Was passiert beim Tod des Anwalt?

Das anwaltliche Dienstverhältnis ist ein höchstpersönliches Rechtsverhältnis, das beim Tod des Verpflichteten erlischt (§ 673). Die Rechte und Pflichten aus dem Anwaltsvertrag gehen also nicht im Wege der Universalsukzession auf die Erben über. Zur Weiterführung der Kanzlei setzt die Anwaltskammer einen sog. Abwickler ein, der die ordnungsgemäße Durchführung der schwebenden Verfahren sicherstellt.

In einer Anwaltsgesellschaft stellt der Tode des bearbeitenden Anwalts regelmäßig kein größeres Problem dar, da nach den üblichen Verträgen auch jeder andere Anwalt der Gesellschaft das Mandat übernehmen kann.

Wann liegt ein wichtiger Grund für die Mandatsniederlegung vor?

Das Vorliegen eines wichtigen Grunds ist entscheidend für den Vergütungsanspruch und die Schadenersatzpflicht im Falle einer Kündigung zur Unzeit.

Hierfür ist ein erheblicher Vertrauensschaden nötig, der es dem Anwalt unmöglich macht, dieses Mandat weiterzuführen. Nicht ausreichend dafür ist zum Beispiel eine einfache Lüge des Mandanten – damit muss ein Anwalt grundsätzlich rechnen.

Wichtige Gründe sind dagegen Beleidigungen seitens des Mandanten oder gar körperliche Angriffe. Das gleiche gilt, wenn der Mandant bspw. beim Besprechungstermin in der Kanzlei die goldenen Kugelschreiber stiehlt oder einen kurzen Blick in fremde Verfahrensakten wirft. Der in der Praxis häufigste Kündigungsgrund ist übrigens die Nichtbezahlung eines zulässig verlangten Vorschusses (§ 9 RVG).

Entsteht ein Anwaltsvertrag schon durch ein Privatgespräch?

Das kommt auf die Umstände an, wie bei allen Rechtsgeschäften ist ein Rechtsbindungswille der Beteiligten nötig. Durch diesen wird eine bloße Gefälligkeitsberatung von einem Anwaltsvertrag abgegrenzt.

Aus diesem Grund sollte im privaten Umfeld stets klargestellt werden, dass es sich nicht um eine anwaltliche Leistung handelt; ggf. sollte ein Verweis auf die Kanzlei erfolgen.

Was bedeutet es, wenn ein Anwalt auf dem Briefbogen der Kanzlei steht?

In dem Fall ist, wenn nicht ohnehin eine Anwaltsgesellschaft gewollt ist, jedenfalls eine Scheingesellschaft nach dem BGB gegeben. Jeder aufgeführte Anwalt haftet also für alle Verbindlichkeiten der Kanzlei, auch dann, wenn die anderen Anwälte bspw. einen Schaden verursacht haben.

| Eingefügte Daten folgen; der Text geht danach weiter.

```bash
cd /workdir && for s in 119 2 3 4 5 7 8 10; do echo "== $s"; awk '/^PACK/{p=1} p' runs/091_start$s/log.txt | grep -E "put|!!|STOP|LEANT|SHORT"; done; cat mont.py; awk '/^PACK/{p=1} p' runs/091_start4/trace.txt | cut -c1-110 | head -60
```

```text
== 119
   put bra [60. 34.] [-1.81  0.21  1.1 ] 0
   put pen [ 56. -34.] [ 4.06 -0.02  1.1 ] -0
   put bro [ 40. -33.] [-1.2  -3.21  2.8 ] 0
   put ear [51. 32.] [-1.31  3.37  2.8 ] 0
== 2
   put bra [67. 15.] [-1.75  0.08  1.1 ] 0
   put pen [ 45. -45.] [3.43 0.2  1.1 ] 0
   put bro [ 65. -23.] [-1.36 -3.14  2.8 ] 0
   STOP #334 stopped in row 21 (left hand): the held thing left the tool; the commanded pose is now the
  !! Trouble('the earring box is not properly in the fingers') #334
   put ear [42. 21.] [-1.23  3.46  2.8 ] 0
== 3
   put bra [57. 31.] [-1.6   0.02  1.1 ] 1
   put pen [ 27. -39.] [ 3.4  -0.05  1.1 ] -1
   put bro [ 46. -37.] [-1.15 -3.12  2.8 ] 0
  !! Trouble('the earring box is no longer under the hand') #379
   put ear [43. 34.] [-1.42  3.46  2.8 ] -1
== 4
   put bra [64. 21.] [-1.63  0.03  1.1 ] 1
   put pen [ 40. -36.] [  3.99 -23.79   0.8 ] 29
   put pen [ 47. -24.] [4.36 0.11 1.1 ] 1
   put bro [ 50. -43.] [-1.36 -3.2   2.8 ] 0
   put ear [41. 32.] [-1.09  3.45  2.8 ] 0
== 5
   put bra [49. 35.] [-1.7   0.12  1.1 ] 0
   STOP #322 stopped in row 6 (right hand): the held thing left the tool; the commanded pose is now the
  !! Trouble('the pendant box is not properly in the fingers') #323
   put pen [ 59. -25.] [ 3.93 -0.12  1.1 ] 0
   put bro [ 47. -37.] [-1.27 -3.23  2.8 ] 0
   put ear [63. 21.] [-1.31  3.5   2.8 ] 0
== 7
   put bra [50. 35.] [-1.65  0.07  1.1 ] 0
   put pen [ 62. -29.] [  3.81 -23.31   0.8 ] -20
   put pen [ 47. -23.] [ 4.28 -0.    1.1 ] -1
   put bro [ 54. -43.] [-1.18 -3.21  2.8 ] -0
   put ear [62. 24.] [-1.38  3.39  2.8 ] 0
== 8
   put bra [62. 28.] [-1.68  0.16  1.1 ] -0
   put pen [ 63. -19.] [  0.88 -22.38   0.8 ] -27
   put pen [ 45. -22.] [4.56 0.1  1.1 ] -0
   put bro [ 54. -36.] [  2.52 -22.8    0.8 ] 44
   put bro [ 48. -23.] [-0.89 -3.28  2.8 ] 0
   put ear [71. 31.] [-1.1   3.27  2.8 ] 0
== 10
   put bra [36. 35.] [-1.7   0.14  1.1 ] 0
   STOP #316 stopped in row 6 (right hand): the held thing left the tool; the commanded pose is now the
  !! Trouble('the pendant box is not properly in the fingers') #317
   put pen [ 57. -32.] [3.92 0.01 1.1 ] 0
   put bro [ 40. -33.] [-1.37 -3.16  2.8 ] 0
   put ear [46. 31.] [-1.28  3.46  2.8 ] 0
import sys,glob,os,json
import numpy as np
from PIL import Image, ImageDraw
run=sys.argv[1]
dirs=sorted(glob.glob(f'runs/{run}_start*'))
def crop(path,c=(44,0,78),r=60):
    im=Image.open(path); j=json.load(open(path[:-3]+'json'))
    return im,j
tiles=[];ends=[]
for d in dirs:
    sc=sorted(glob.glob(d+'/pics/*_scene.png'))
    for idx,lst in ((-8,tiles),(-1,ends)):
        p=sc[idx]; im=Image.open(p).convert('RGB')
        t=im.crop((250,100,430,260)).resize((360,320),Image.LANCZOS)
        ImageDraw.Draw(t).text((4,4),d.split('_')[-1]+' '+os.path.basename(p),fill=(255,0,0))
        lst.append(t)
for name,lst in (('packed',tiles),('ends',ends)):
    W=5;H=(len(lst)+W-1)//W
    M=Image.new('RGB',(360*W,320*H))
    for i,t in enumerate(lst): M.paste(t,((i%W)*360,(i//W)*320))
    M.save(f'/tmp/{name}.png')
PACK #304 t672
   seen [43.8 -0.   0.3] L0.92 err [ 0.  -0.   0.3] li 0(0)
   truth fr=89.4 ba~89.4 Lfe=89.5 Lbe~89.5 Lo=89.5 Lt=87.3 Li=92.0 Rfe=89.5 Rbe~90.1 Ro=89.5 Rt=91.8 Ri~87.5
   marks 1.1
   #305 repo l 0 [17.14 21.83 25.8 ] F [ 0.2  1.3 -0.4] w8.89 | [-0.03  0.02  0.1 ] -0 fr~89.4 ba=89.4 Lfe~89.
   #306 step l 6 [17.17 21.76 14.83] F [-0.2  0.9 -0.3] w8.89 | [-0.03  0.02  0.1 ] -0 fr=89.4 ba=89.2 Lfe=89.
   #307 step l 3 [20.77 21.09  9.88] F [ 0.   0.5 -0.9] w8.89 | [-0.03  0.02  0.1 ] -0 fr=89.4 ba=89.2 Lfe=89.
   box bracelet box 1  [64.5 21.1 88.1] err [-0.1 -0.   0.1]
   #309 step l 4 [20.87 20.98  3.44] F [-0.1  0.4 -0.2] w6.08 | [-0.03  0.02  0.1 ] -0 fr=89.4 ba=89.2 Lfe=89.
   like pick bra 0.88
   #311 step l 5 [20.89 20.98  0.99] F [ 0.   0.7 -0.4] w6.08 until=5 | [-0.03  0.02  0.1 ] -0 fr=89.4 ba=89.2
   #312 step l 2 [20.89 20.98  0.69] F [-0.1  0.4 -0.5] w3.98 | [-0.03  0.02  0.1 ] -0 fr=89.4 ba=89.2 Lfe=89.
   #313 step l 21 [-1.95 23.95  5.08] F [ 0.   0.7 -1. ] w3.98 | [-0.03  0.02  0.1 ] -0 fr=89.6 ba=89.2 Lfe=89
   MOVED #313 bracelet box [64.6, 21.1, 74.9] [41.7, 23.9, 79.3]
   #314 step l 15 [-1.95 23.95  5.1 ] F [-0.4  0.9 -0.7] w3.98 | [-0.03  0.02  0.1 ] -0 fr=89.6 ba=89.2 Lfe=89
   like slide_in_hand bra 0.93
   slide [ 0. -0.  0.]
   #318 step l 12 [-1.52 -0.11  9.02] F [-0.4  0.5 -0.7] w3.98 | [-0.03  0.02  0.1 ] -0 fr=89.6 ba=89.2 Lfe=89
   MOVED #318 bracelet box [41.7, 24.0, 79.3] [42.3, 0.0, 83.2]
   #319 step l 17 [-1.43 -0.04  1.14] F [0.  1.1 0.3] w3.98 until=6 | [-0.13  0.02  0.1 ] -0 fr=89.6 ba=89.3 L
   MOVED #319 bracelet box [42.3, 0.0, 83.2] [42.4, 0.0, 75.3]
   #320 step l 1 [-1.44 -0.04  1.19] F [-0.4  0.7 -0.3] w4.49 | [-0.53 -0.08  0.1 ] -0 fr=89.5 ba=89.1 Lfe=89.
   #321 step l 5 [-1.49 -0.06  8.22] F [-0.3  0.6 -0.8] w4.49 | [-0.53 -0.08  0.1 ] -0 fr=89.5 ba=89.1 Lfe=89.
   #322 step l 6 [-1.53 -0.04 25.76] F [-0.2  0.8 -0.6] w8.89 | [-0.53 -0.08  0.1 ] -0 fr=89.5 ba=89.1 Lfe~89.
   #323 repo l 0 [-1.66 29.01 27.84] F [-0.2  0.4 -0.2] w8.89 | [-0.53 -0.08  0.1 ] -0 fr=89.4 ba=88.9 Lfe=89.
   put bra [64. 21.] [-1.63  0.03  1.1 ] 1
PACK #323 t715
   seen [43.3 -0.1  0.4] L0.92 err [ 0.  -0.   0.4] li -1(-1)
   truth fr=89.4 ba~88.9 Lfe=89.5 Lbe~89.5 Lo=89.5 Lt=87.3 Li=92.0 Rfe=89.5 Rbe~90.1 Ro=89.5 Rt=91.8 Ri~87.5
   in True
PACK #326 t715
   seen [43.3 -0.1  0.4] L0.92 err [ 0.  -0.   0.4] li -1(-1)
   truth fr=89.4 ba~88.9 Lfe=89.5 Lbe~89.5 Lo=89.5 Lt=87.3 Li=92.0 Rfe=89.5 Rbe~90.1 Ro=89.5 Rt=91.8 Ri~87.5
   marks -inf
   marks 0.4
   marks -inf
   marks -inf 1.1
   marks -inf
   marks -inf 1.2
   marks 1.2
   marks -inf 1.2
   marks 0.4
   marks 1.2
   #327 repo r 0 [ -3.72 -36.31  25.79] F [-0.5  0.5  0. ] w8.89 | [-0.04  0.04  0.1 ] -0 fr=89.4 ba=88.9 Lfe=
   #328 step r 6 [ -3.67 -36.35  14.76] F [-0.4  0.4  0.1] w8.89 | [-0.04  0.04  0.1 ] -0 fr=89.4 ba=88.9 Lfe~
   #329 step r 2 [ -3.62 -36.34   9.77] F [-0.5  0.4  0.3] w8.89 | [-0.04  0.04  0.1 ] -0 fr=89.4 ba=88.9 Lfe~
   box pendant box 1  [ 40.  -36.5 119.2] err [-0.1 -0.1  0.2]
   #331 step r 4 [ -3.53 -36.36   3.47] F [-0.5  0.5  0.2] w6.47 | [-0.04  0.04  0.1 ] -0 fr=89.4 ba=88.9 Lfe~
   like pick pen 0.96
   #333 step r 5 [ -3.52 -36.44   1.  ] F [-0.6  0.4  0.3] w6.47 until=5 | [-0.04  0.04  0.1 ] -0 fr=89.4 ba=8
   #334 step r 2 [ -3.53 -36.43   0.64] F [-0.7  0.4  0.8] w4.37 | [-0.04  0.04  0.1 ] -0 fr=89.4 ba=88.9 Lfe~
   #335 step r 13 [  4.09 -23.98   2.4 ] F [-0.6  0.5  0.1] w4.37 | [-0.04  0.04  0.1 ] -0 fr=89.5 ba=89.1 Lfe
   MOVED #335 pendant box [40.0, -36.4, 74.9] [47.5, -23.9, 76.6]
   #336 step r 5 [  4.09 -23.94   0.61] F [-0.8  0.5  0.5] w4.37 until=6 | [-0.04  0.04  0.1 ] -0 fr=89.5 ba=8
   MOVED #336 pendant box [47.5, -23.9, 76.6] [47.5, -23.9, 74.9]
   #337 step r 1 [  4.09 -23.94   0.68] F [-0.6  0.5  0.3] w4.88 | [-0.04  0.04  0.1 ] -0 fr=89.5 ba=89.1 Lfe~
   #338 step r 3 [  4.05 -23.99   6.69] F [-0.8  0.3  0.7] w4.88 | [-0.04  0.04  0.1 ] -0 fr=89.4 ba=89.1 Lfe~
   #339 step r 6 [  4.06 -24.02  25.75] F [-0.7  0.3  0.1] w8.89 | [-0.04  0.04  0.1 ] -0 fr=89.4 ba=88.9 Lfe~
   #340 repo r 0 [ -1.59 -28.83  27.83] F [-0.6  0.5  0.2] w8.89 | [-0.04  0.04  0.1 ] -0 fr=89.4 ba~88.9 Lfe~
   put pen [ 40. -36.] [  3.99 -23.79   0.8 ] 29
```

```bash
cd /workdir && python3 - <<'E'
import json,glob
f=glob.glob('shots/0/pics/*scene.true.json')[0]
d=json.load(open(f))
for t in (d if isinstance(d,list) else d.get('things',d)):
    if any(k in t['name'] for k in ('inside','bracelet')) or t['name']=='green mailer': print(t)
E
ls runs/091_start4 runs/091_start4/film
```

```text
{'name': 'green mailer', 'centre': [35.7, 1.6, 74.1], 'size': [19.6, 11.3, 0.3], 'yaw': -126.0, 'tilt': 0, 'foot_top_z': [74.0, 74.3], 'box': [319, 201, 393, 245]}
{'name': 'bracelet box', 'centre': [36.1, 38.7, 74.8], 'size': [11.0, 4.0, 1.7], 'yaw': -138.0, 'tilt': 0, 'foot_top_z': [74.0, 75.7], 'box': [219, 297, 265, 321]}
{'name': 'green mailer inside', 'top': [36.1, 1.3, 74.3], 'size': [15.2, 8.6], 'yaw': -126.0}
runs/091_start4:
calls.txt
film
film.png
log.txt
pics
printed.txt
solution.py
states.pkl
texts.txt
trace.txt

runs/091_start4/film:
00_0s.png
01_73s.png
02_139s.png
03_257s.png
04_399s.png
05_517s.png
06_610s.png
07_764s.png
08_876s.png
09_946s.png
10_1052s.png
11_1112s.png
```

Anders verhält es sich nur, wenn die Anwälte auf dem Briefpapier optisch deutlich voneinander abgesetzt sind, z.B. durch Strich oder die Bezeichnung als „weiterer angestellter Rechtsanwalt“.

Wird aber die an sich zutreffende Bezeichnung „in Bürogemeinschaft“ hinzugesetzt, so besteht die Haftung wieder, da der Laie damit eine gemeinschaftliche Bearbeitung der Mandate mit entsprechenden haftungsrechtlichen Folgen verbindet.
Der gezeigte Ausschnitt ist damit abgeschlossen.